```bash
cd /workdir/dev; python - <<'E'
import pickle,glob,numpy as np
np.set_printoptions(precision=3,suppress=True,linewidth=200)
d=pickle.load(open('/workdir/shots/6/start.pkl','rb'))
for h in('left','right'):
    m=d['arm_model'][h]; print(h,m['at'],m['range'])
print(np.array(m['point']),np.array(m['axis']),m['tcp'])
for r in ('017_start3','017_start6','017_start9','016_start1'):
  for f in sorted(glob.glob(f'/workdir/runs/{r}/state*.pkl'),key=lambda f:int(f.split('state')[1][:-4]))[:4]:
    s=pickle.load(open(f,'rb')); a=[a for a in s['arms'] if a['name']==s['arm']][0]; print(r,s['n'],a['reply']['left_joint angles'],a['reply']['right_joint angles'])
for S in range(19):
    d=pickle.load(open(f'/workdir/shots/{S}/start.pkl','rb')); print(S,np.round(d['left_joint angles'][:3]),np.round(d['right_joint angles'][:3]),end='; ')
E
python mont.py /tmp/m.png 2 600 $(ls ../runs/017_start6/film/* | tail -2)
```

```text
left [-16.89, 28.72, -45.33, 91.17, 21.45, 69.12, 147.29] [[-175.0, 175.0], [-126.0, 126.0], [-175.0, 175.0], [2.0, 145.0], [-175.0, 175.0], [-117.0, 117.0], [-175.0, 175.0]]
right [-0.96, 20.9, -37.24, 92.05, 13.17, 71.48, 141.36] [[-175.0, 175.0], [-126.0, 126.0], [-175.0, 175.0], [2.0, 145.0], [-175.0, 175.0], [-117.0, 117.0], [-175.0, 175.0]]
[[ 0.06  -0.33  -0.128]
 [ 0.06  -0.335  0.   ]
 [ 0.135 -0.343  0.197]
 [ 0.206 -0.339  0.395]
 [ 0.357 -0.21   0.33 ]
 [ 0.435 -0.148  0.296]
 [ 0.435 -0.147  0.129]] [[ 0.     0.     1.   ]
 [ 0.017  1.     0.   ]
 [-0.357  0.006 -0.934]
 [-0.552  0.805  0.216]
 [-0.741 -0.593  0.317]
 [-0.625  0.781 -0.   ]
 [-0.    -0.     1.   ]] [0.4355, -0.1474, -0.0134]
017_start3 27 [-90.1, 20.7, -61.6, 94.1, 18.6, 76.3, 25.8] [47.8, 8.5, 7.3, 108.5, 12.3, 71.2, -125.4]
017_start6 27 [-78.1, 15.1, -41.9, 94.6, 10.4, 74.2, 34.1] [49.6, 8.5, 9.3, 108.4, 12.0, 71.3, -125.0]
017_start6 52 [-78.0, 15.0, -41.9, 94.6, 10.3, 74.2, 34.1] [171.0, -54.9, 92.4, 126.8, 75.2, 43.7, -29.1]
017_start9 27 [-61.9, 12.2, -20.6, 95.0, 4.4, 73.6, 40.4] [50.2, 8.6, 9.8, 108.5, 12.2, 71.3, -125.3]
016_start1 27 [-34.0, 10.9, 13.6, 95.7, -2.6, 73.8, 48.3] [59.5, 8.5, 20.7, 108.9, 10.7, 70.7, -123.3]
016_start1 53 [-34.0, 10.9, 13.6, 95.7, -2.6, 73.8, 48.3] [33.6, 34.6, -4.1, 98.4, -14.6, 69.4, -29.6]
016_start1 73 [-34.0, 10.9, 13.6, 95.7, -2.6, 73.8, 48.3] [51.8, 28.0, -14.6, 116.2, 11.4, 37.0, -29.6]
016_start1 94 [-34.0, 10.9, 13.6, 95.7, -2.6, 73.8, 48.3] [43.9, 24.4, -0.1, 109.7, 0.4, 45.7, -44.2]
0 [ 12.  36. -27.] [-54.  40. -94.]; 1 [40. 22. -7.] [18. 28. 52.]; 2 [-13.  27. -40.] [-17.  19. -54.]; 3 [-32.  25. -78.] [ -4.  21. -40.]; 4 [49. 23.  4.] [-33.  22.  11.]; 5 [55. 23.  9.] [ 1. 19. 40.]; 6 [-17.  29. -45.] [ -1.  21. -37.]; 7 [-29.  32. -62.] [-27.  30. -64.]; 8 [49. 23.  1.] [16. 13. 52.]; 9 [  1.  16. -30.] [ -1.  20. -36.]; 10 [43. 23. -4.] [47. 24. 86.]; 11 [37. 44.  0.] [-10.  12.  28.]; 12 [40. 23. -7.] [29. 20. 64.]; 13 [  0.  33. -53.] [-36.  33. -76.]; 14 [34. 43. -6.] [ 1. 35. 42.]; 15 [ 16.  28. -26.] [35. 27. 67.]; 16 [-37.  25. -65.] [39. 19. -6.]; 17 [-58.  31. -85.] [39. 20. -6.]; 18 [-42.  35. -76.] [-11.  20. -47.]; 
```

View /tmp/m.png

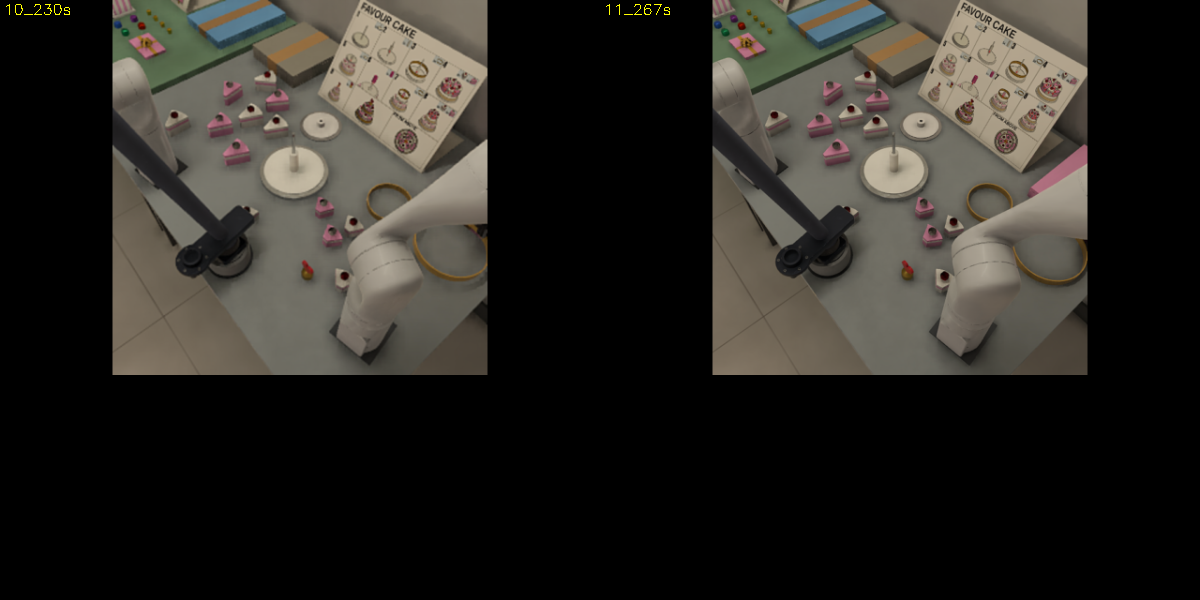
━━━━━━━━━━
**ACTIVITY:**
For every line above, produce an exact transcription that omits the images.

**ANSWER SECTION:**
```bash
cd /workdir/dev; python - <<'E'
import pickle,glob,numpy as np
np.set_printoptions(precision=3,suppress=True,linewidth=200)
d=pickle.load(open('/workdir/shots/6/start.pkl','rb'))
for h in('left','right'):
    m=d['arm_model'][h]; print(h,m['at'],m['range'])
print(np.array(m['point']),np.array(m['axis']),m['tcp'])
for r in ('017_start3','017_start6','017_start9','016_start1'):
  for f in sorted(glob.glob(f'/workdir/runs/{r}/state*.pkl'),key=lambda f:int(f.split('state')[1][:-4]))[:4]:
    s=pickle.load(open(f,'rb')); a=[a for a in s['arms'] if a['name']==s['arm']][0]; print(r,s['n'],a['reply']['left_joint angles'],a['reply']['right_joint angles'])
for S in range(19):
    d=pickle.load(open(f'/workdir/shots/{S}/start.pkl','rb')); print(S,np.round(d['left_joint angles'][:3]),np.round(d['right_joint angles'][:3]),end='; ')
E
python mont.py /tmp/m.png 2 600 $(ls ../runs/017_start6/film/* | tail -2)
```

```text
left [-16.89, 28.72, -45.33, 91.17, 21.45, 69.12, 147.29] [[-175.0, 175.0], [-126.0, 126.0], [-175.0, 175.0], [2.0, 145.0], [-175.0, 175.0], [-117.0, 117.0], [-175.0, 175.0]]
right [-0.96, 20.9, -37.24, 92.05, 13.17, 71.48, 141.36] [[-175.0, 175.0], [-126.0, 126.0], [-175.0, 175.0], [2.0, 145.0], [-175.0, 175.0], [-117.0, 117.0], [-175.0, 175.0]]
[[ 0.06  -0.33  -0.128]
 [ 0.06  -0.335  0.   ]
 [ 0.135 -0.343  0.197]
 [ 0.206 -0.339  0.395]
 [ 0.357 -0.21   0.33 ]
 [ 0.435 -0.148  0.296]
 [ 0.435 -0.147  0.129]] [[ 0.     0.     1.   ]
 [ 0.017  1.     0.   ]
 [-0.357  0.006 -0.934]
 [-0.552  0.805  0.216]
 [-0.741 -0.593  0.317]
 [-0.625  0.781 -0.   ]
 [-0.    -0.     1.   ]] [0.4355, -0.1474, -0.0134]
017_start3 27 [-90.1, 20.7, -61.6, 94.1, 18.6, 76.3, 25.8] [47.8, 8.5, 7.3, 108.5, 12.3, 71.2, -125.4]
017_start6 27 [-78.1, 15.1, -41.9, 94.6, 10.4, 74.2, 34.1] [49.6, 8.5, 9.3, 108.4, 12.0, 71.3, -125.0]
017_start6 52 [-78.0, 15.0, -41.9, 94.6, 10.3, 74.2, 34.1] [171.0, -54.9, 92.4, 126.8, 75.2, 43.7, -29.1]
017_start9 27 [-61.9, 12.2, -20.6, 95.0, 4.4, 73.6, 40.4] [50.2, 8.6, 9.8, 108.5, 12.2, 71.3, -125.3]
016_start1 27 [-34.0, 10.9, 13.6, 95.7, -2.6, 73.8, 48.3] [59.5, 8.5, 20.7, 108.9, 10.7, 70.7, -123.3]
016_start1 53 [-34.0, 10.9, 13.6, 95.7, -2.6, 73.8, 48.3] [33.6, 34.6, -4.1, 98.4, -14.6, 69.4, -29.6]
016_start1 73 [-34.0, 10.9, 13.6, 95.7, -2.6, 73.8, 48.3] [51.8, 28.0, -14.6, 116.2, 11.4, 37.0, -29.6]
016_start1 94 [-34.0, 10.9, 13.6, 95.7, -2.6, 73.8, 48.3] [43.9, 24.4, -0.1, 109.7, 0.4, 45.7, -44.2]
0 [ 12.  36. -27.] [-54.  40. -94.]; 1 [40. 22. -7.] [18. 28. 52.]; 2 [-13.  27. -40.] [-17.  19. -54.]; 3 [-32.  25. -78.] [ -4.  21. -40.]; 4 [49. 23.  4.] [-33.  22.  11.]; 5 [55. 23.  9.] [ 1. 19. 40.]; 6 [-17.  29. -45.] [ -1.  21. -37.]; 7 [-29.  32. -62.] [-27.  30. -64.]; 8 [49. 23.  1.] [16. 13. 52.]; 9 [  1.  16. -30.] [ -1.  20. -36.]; 10 [43. 23. -4.] [47. 24. 86.]; 11 [37. 44.  0.] [-10.  12.  28.]; 12 [40. 23. -7.] [29. 20. 64.]; 13 [  0.  33. -53.] [-36.  33. -76.]; 14 [34. 43. -6.] [ 1. 35. 42.]; 15 [ 16.  28. -26.] [35. 27. 67.]; 16 [-37.  25. -65.] [39. 19. -6.]; 17 [-58.  31. -85.] [39. 20. -6.]; 18 [-42.  35. -76.] [-11.  20. -47.]; 
```

View /tmp/m.png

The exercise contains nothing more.